Cartas
Existe un colectivo de 79 personas entre ex trabajadores, viudas e hijos de antiguos empleados ya fallecidos de la fábrica que formaron parte de la plantilla de 126 operarios de la nuclear, como era conocida esta escombrera que permanece enterrada a las afueras de Andujar, que reclaman una indemnización por la enfermedad que muchos padecen. Fue la primera fábrica de ese tipo que se puso en marcha en España -trataba mineral de uranio para la obtención de concentrado de óxido de uranio con una pureza del 80% al 90% que, posteriormente, se transportaba en bidones a Francia o Estados Unidos para su utilización en los reactores de las centrales nucleares- y eso jugó en su contra. Está claro que aquello fue una experiencia y a nosotros, los andaluces, nos utilizaron como conejillos de indias.

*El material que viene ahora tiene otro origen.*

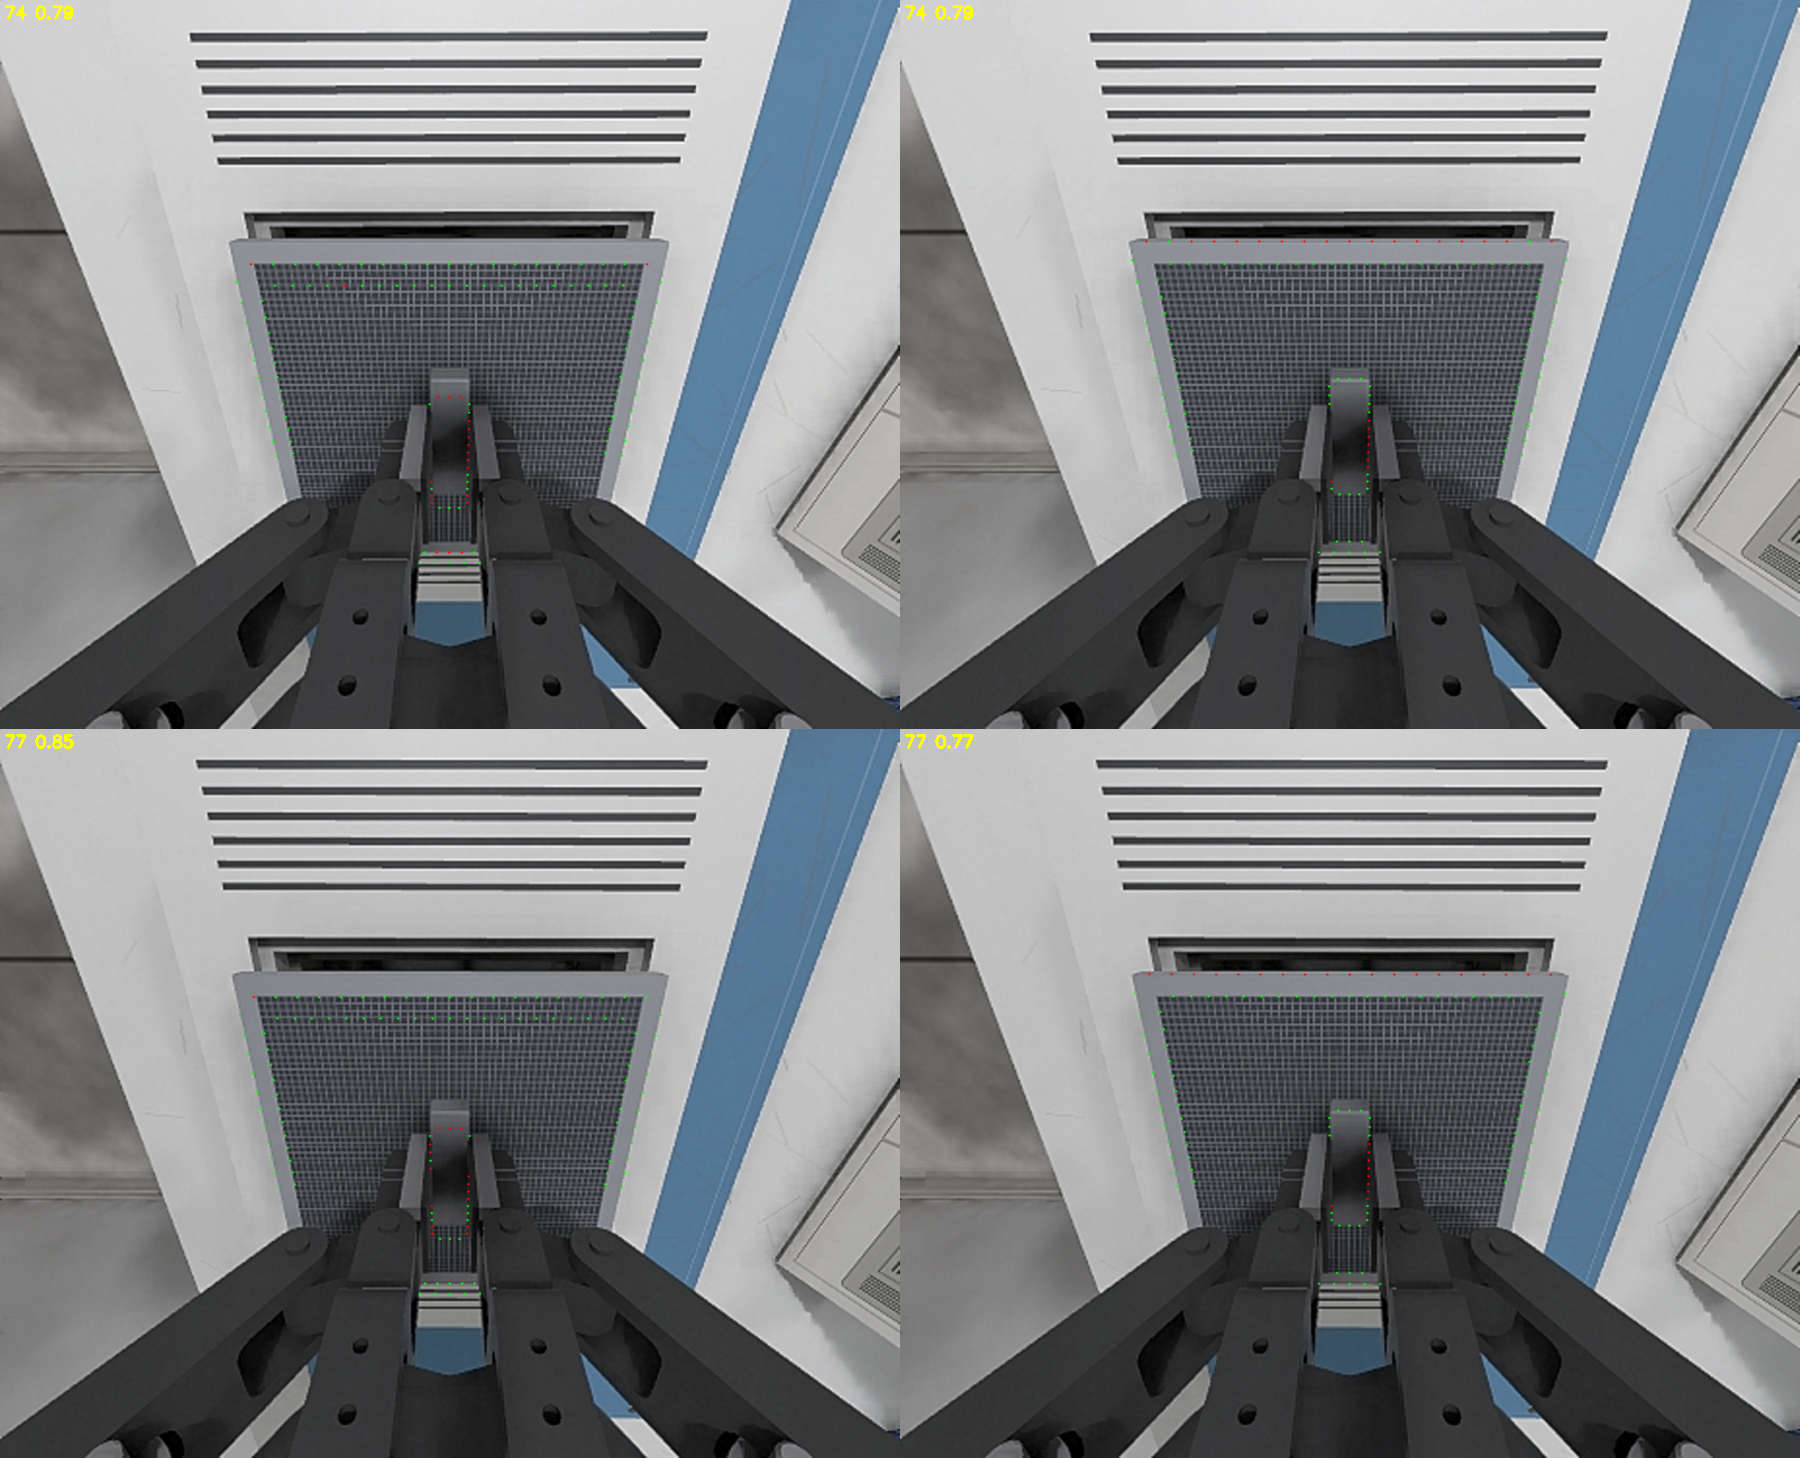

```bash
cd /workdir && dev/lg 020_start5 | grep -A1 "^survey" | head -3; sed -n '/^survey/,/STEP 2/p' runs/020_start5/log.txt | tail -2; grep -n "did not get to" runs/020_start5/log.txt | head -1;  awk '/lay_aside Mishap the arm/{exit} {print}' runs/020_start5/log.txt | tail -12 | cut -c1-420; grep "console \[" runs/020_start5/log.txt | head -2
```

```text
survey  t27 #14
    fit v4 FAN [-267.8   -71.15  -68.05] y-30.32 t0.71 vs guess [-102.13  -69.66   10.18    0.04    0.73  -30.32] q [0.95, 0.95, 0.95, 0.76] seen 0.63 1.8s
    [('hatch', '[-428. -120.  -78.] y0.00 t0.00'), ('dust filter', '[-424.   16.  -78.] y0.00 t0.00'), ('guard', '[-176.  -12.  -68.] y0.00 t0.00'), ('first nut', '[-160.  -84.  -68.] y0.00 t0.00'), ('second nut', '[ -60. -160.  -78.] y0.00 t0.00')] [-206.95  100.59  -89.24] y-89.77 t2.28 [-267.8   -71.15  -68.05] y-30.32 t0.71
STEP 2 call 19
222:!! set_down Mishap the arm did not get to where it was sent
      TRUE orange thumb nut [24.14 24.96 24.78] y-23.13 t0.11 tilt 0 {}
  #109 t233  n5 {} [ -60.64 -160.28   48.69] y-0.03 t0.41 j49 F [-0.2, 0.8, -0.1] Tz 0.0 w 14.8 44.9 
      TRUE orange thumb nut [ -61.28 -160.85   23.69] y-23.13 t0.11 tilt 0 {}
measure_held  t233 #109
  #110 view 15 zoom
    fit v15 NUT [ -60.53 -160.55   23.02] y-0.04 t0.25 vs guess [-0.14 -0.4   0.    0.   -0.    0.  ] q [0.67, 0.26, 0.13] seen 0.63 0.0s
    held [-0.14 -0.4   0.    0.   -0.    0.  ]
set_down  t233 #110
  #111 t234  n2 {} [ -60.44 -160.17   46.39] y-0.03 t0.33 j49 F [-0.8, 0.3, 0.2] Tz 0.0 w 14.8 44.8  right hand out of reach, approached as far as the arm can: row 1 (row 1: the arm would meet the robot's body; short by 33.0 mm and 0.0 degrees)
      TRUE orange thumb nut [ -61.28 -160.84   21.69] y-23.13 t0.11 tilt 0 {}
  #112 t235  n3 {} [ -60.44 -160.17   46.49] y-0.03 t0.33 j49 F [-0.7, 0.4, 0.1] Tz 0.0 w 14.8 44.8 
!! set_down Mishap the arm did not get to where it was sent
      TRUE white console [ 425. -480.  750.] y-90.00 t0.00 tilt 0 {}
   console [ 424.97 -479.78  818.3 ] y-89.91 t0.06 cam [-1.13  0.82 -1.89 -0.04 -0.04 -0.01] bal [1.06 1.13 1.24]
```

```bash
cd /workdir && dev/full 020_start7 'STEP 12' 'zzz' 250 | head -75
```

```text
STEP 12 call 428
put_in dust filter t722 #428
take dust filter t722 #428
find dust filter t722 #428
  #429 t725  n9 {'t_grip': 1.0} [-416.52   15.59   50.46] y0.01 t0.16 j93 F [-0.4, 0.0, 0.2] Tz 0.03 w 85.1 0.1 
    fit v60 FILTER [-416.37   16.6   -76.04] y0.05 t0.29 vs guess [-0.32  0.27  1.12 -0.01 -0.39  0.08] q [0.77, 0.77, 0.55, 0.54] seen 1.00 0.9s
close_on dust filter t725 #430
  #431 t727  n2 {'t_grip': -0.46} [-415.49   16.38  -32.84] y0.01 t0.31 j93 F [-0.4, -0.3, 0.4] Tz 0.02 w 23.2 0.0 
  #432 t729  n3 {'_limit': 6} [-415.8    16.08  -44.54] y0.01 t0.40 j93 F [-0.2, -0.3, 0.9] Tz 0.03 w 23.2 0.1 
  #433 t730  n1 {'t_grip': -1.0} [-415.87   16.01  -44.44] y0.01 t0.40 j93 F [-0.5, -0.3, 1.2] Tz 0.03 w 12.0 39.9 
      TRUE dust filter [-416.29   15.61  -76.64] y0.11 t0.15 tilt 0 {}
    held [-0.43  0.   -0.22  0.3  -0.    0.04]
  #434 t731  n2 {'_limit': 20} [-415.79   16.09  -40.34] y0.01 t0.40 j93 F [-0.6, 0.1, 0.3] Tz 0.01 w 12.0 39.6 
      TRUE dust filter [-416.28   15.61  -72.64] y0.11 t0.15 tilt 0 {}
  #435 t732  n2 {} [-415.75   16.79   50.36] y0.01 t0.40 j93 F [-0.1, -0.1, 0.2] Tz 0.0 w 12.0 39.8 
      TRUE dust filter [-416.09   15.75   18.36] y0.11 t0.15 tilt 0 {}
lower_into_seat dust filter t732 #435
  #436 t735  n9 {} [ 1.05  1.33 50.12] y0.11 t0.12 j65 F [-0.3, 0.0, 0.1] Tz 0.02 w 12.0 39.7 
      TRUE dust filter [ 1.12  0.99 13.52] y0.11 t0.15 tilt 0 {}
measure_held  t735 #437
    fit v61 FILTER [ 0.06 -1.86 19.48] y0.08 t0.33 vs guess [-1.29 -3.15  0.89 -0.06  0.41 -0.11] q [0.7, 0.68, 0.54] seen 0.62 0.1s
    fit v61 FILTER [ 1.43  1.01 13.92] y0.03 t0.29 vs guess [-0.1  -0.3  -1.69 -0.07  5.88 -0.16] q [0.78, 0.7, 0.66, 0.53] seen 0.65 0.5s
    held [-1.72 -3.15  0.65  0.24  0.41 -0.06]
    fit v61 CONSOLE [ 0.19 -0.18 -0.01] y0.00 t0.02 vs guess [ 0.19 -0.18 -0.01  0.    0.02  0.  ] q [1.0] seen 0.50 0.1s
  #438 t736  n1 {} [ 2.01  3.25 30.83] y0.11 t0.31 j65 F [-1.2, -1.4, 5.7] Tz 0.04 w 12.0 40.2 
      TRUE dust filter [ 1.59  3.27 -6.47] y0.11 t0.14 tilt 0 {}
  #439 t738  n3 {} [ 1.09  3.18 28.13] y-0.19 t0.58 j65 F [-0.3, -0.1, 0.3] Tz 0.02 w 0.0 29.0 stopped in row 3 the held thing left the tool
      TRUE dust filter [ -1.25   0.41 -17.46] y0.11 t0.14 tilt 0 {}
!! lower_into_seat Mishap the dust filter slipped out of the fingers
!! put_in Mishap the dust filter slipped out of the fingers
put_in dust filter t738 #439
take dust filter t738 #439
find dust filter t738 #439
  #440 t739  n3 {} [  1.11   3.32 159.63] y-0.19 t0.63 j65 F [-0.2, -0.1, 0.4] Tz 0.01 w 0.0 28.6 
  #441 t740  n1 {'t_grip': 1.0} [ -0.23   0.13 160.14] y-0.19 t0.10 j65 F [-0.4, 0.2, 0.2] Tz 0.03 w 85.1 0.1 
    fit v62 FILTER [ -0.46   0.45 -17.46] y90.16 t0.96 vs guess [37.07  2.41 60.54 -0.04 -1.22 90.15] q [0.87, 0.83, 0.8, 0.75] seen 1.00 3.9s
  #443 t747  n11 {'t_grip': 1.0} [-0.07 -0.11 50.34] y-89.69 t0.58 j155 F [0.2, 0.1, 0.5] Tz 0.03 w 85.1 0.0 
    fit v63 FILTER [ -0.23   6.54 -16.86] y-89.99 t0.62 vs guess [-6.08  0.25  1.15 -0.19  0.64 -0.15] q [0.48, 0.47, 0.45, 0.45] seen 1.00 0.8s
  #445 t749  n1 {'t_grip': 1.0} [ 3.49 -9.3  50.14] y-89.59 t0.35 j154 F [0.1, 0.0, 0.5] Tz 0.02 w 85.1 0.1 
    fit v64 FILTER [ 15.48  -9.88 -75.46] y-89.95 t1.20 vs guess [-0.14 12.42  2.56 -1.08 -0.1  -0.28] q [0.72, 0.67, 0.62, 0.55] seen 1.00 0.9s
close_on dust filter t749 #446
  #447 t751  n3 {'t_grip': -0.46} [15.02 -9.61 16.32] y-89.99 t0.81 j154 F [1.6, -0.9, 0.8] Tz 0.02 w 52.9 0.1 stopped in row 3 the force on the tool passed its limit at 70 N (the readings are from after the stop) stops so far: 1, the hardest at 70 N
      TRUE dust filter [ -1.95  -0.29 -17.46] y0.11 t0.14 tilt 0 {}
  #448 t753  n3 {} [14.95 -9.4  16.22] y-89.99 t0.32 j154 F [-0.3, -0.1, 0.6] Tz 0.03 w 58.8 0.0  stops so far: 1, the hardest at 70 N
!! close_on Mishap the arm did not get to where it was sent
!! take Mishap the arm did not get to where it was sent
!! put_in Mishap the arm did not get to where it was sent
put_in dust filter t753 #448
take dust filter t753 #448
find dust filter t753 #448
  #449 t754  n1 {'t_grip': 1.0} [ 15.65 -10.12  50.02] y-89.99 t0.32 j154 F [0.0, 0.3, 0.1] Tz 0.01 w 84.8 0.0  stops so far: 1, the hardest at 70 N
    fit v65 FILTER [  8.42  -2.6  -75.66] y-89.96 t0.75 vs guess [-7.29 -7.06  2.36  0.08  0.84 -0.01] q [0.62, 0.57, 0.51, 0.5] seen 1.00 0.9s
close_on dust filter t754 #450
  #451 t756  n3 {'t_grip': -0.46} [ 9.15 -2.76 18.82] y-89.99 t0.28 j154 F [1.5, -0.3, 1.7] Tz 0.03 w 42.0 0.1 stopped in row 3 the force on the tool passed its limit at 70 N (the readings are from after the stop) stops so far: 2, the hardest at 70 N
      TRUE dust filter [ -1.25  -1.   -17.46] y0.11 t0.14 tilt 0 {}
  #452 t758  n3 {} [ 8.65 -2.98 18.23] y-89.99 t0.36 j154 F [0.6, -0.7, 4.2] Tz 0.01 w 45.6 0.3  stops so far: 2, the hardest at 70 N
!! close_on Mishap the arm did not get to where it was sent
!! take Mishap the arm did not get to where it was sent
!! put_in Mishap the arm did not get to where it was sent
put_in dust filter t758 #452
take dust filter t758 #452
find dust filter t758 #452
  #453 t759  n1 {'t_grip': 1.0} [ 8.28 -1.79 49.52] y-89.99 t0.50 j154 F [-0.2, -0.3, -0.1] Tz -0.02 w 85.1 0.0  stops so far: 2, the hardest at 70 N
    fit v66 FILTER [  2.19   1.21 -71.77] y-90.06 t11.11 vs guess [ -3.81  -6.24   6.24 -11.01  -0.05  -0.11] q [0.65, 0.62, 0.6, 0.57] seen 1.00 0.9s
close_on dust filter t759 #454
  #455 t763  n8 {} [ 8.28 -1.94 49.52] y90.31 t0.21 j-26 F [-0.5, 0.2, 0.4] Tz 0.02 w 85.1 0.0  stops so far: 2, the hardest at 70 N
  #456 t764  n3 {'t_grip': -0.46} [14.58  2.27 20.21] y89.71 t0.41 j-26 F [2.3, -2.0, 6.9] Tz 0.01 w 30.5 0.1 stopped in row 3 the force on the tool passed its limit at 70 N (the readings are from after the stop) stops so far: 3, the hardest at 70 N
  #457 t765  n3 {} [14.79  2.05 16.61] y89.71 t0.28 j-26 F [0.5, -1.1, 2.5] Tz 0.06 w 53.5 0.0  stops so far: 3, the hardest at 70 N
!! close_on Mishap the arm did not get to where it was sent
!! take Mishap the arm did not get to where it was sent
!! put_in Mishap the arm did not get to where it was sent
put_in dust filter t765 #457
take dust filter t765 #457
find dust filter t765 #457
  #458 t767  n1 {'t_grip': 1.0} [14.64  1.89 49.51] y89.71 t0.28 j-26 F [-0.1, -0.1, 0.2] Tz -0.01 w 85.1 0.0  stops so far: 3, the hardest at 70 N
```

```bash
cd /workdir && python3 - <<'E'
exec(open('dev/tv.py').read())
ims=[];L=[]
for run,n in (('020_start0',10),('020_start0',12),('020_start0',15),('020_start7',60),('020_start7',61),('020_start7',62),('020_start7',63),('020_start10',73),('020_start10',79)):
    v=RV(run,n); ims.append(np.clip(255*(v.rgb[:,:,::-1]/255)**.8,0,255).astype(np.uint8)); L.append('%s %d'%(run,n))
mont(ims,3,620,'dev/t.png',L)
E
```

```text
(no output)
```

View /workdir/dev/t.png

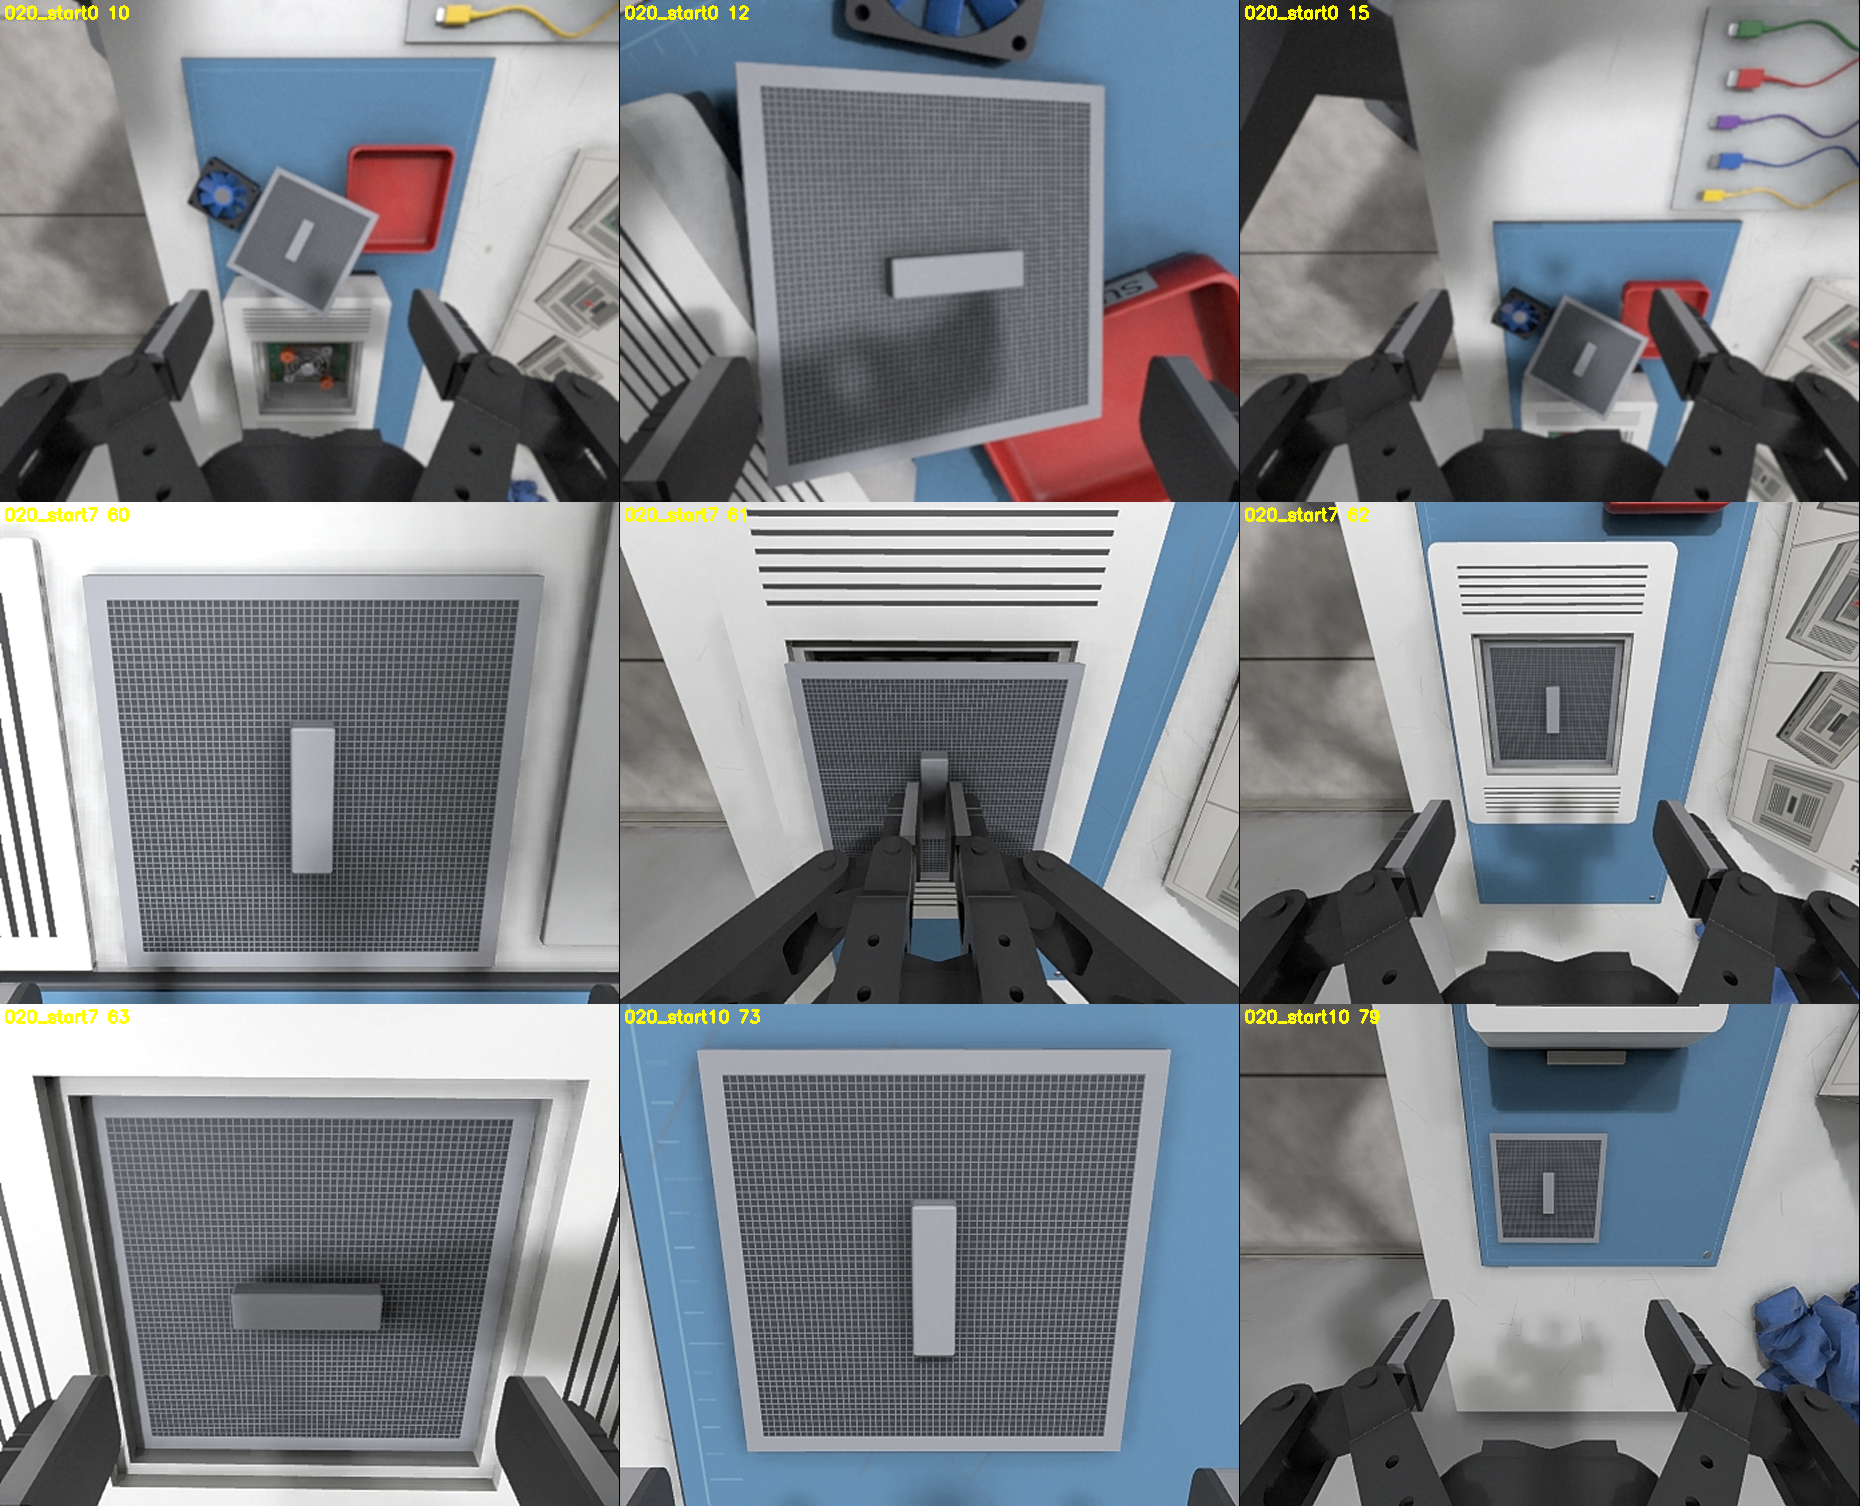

Los trabajadores apenas tenían un mono de trabajo y unos guantes de goma, el polvo amarillo se metía entre los ojos, la boca y la nariz. Ni siquiera había un comedor en la fábrica, y los trabajadores tenían que comerse el bocadillo rodeado de cualquier elemento contaminante. En los primeros años, no se disponía de lavadoras, por lo que los trabajadores se lavaban la ropa de la fábrica en sus casas arrastrando materiales contaminantes. Según unos análisis de orina del año 1964, los empleados tenían en torno a 116 microgramos de uranio por litro, cuando el límite de seguridad estaba en 0,8 microgramos.
Una vez cerrada la fábrica, se enterró todo, desde las mesas y las sillas que ellos utilizaban hasta los árboles de los alrededores. Ahora, el Gobierno no ha tenido en cuenta el informe de la Junta de Andalucía en el que se vincula la enfermedad de los trabajadores con su exposición al uranio. Al final, se vuelve a comprobar el peso político que tienen nuestros gobernantes andaluces. No sé a qué espera este pueblo a despertar.